Les sociétés coopératives sont des acteurs majeurs de l'économie suisse, bien que ce fait soit souvent méconnu. En effet, deux d'entre elles regroupent plus de 3 000 000 de citoyennes et citoyens suisses.

Ces grandes coopératives ou fédérations de coopératives sont en réalité des groupes de sociétés, dès lors qu'elles détiennent également, directement ou indirectement, des sociétés de capitaux, tant en Suisse qu'à l'étranger.

Le législateur a souhaité que les sociétés coopératives et les fédérations de coopératives respectent des principes démocratiques forts. C'est pour cette raison que, par exemple, chaque membre d'une coopérative a droit à une voix à l'assemblée générale, quelle que soit sa force réelle.

Toutefois, les coopératives de plus de 300 membres de même que celles où la majorité des membres est formée de sociétés coopératives peuvent prévoir que les attributions de l'assemblée générale soient exercées par une assemblée de délégués (art. 892 al. 1 CO).

En effet, il est en réalité impossible pour un membre d'avoir une vision globale des activités du groupe et de pouvoir s'exprimer convenablement lors des différentes assemblées générales ou assemblées de délégués.

Un coopérateur n'a pas toujours les moyens légaux d'accéder aux informations de base lui permettant d'exercer son droit à l'information, pourtant garanti par l'art. 857 CO. Cette forme d'organisation entraîne donc un déficit démocratique important pour les membres d'une coopérative.

La transparence des informations est pourtant nécessaire pour permettre le bon fonctionnement des sociétés coopératives. Elle permet également la mise en place d'une vraie politique d'entreprise, tenant compte des intérêts tant de la coopérative que des coopérateurs.

Enfin, le droit de la coopérative n'a connu aucune révision en profondeur depuis l'adoption du Code des obligations, de sorte qu'il est nécessaire d'analyser la pertinence d'une révision, pour adapter le droit à la réalité économique.

Antrag des Bundesrates

Le Conseil fédéral propose de rejeter la motion.

Stellungnahme des Bundesrates

En Suisse, les sociétés coopératives forment un ensemble très hétérogène, qui va de la société coopérative rurale dans le domaine agricole à la grande société coopérative conçue comme un groupe de sociétés, en passant par la coopérative immobilière dans les milieux urbains. Leurs intérêts et leurs formes sont des plus divers. Le droit de la société coopérative comporte des dispositions spéciales applicables aux grandes sociétés coopératives, aux fédérations, aux banques et aux assurances.

Par le passé, le droit de la société coopérative a régulièrement fait l'objet d'adaptations pour tenir compte de situations et de besoins nouveaux.

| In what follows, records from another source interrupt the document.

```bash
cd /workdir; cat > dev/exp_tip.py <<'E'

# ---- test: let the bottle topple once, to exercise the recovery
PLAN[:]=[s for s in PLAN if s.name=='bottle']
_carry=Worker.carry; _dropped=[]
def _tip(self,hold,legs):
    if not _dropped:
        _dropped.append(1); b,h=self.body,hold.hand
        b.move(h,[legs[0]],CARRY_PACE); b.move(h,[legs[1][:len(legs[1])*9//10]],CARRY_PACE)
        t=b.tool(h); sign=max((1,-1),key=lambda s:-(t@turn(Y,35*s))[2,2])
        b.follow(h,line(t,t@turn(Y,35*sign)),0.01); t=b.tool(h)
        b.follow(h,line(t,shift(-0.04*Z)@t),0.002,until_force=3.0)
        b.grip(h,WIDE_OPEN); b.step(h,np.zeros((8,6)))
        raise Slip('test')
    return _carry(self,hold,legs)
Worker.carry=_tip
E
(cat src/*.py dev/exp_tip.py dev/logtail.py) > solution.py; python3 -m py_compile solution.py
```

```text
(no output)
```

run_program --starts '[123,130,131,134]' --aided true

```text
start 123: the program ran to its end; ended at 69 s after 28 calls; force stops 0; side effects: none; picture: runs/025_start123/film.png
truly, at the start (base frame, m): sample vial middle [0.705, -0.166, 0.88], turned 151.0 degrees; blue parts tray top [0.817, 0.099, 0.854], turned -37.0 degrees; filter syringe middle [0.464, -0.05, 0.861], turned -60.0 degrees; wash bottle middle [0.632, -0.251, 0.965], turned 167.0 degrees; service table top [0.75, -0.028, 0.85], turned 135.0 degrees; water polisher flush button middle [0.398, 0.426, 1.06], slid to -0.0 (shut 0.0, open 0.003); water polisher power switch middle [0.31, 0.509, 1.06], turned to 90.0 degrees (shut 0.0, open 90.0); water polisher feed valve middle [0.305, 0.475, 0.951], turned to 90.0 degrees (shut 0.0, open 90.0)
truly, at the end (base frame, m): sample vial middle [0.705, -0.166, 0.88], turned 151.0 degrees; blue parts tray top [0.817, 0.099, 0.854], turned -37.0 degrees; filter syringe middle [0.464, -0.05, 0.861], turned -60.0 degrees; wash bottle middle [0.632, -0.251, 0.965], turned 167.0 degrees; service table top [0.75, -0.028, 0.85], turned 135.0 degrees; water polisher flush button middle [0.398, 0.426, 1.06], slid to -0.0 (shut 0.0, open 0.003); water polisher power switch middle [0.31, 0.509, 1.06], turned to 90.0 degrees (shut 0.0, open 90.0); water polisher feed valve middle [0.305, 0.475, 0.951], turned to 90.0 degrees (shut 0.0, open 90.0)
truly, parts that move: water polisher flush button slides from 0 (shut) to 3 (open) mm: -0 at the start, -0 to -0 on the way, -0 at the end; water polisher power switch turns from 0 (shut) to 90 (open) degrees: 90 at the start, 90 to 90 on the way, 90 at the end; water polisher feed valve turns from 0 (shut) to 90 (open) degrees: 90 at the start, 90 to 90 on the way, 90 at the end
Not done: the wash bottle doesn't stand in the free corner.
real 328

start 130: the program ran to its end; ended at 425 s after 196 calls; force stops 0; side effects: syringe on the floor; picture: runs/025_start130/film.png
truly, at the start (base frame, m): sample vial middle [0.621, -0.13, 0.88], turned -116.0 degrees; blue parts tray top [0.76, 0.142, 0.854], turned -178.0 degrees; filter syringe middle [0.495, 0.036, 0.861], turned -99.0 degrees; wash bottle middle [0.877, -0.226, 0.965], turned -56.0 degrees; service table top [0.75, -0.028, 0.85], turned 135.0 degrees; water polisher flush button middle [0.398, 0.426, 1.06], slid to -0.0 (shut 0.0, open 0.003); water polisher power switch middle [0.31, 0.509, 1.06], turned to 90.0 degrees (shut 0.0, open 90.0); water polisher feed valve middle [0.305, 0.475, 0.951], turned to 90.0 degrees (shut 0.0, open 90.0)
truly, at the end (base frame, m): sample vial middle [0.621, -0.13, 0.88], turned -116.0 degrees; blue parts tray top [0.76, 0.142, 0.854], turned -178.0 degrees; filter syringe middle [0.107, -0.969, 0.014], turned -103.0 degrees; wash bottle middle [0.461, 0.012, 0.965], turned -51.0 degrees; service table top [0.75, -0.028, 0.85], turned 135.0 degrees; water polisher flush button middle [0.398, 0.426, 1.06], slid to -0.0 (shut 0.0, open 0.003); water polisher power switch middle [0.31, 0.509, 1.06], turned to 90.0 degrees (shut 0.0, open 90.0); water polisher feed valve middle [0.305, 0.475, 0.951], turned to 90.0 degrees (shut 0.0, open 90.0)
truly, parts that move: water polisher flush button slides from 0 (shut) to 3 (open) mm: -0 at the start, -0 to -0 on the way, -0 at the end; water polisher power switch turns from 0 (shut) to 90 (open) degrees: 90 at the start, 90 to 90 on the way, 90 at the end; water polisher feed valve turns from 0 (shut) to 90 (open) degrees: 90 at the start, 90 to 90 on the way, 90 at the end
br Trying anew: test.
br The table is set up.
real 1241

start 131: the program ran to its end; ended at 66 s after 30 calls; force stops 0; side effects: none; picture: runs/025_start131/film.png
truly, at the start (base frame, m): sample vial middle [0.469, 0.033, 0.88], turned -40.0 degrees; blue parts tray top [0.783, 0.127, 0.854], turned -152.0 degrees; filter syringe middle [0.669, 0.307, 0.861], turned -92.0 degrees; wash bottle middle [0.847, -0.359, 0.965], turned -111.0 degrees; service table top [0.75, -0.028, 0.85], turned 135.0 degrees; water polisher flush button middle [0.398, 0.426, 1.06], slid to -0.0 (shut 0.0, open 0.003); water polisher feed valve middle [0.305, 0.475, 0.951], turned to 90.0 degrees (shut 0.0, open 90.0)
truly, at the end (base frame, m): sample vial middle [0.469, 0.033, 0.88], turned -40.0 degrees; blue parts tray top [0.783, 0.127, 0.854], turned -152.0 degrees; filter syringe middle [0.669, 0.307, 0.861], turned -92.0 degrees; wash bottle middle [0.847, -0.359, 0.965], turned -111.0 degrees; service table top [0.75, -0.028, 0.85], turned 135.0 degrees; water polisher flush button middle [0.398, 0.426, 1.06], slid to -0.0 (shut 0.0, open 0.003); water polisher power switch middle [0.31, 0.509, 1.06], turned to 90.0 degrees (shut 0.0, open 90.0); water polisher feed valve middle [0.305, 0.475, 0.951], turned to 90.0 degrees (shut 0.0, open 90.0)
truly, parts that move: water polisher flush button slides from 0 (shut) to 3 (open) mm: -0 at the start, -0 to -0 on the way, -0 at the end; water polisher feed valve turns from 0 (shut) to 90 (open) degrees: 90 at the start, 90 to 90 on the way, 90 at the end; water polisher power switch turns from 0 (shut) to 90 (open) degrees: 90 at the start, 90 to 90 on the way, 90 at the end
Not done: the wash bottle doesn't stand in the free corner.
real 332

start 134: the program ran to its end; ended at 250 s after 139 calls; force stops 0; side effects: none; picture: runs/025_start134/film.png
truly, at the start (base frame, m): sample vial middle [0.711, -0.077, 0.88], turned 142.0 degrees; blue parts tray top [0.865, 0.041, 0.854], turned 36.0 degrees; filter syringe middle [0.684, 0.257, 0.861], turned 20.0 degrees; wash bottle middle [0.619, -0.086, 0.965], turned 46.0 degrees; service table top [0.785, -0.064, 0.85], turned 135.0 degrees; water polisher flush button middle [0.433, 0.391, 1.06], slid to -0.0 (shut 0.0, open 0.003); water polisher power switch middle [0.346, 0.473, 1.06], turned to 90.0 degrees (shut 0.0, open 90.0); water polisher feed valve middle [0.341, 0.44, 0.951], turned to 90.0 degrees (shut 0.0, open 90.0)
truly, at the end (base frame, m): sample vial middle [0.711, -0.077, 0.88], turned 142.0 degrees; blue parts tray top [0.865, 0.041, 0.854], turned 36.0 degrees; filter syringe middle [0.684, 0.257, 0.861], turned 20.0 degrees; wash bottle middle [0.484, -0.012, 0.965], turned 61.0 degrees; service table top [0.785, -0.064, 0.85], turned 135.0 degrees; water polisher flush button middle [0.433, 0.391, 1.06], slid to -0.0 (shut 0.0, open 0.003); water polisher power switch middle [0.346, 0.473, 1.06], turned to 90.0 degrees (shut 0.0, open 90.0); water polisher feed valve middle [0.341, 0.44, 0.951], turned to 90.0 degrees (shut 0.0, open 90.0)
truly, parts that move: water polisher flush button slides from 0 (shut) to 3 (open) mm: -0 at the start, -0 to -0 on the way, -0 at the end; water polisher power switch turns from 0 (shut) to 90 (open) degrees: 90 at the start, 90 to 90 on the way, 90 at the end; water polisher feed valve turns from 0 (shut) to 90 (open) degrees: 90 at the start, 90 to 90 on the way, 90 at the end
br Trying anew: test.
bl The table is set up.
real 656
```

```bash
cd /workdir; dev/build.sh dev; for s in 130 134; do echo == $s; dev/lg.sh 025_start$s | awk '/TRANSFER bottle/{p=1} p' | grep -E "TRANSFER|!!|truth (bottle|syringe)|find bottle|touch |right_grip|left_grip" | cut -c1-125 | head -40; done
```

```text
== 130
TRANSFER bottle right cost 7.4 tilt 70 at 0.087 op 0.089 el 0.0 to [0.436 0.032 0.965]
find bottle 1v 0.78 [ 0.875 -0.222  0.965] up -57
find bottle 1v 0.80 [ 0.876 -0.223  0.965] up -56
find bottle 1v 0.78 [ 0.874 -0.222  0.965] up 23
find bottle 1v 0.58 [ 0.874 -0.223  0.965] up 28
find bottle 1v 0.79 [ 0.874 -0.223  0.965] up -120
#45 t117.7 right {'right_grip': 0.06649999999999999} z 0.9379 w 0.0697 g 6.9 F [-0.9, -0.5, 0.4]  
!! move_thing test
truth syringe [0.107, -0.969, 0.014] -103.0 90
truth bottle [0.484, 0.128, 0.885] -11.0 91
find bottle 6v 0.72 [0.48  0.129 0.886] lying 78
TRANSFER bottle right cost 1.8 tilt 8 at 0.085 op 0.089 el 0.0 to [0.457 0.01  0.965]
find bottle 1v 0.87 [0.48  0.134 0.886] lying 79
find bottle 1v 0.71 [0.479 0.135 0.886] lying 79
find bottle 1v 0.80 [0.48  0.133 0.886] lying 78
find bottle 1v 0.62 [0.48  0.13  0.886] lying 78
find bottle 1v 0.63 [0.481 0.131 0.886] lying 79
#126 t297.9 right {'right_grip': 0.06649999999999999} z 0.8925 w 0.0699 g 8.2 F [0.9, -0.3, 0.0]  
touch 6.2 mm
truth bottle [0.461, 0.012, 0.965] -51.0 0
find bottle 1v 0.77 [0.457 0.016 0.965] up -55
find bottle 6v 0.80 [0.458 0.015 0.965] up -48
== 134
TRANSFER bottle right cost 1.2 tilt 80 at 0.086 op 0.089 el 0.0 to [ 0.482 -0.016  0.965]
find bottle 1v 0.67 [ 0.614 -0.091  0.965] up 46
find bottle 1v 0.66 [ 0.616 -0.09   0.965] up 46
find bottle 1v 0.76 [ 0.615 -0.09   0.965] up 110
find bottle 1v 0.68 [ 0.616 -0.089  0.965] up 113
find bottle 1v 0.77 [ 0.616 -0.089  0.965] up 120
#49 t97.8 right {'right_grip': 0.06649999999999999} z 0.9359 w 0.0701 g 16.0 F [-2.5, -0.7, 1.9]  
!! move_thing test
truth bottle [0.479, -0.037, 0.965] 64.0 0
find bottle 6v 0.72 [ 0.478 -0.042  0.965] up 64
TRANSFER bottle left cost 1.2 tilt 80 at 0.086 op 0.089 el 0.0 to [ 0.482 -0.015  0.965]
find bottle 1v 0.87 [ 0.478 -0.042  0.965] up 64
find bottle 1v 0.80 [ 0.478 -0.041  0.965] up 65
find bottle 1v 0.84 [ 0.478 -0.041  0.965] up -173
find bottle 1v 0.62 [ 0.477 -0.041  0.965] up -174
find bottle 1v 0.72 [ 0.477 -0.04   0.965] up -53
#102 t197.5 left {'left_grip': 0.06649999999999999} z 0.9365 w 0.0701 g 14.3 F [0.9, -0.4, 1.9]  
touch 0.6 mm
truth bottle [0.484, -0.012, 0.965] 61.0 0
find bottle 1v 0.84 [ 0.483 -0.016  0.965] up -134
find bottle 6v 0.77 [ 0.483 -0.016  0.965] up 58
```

En voici une série d'exemples : la loi sur la fusion (RS 221.301) a rendu obsolètes toutes les dispositions sur la restructuration du droit de la société coopérative ; le droit de la révision et le droit comptable s'appliquent également aux sociétés coopératives depuis leur révision ; les règles du GAFI et de l'OCDE ont eu des conséquences sur la liste des associés ; la définition légale de la société coopérative a été complétée avec effet au 1er janvier 2021 pour permettre la constitution de sociétés coopératives poursuivant uniquement des buts d'utilité publique ; enfin, le Parlement a décidé l'année dernière, dans le cadre de la révision du droit de la SA, que la constitution d'une société coopérative nécessitait un acte authentique.

En outre, les art. 856 et 857 du code des obligations (RS 220) prévoient déjà des droits de contrôle et de consultation des associés, indépendamment du fait qu'une assemblée des délégués ait lieu ou non.

Les propositions de l'auteur de la motion en vue d'améliorer la gouvernance requerraient une révision totale du droit de la société coopérative, qui ne toucherait pas seulement les grandes sociétés coopératives et les fédérations. Les différences de conception des divers types de sociétés coopératives rendraient extrêmement difficile l'élaboration d'un projet consensuel tenant compte des divers intérêts et besoins en présence.

Le Conseil fédéral propose de rejeter la motion.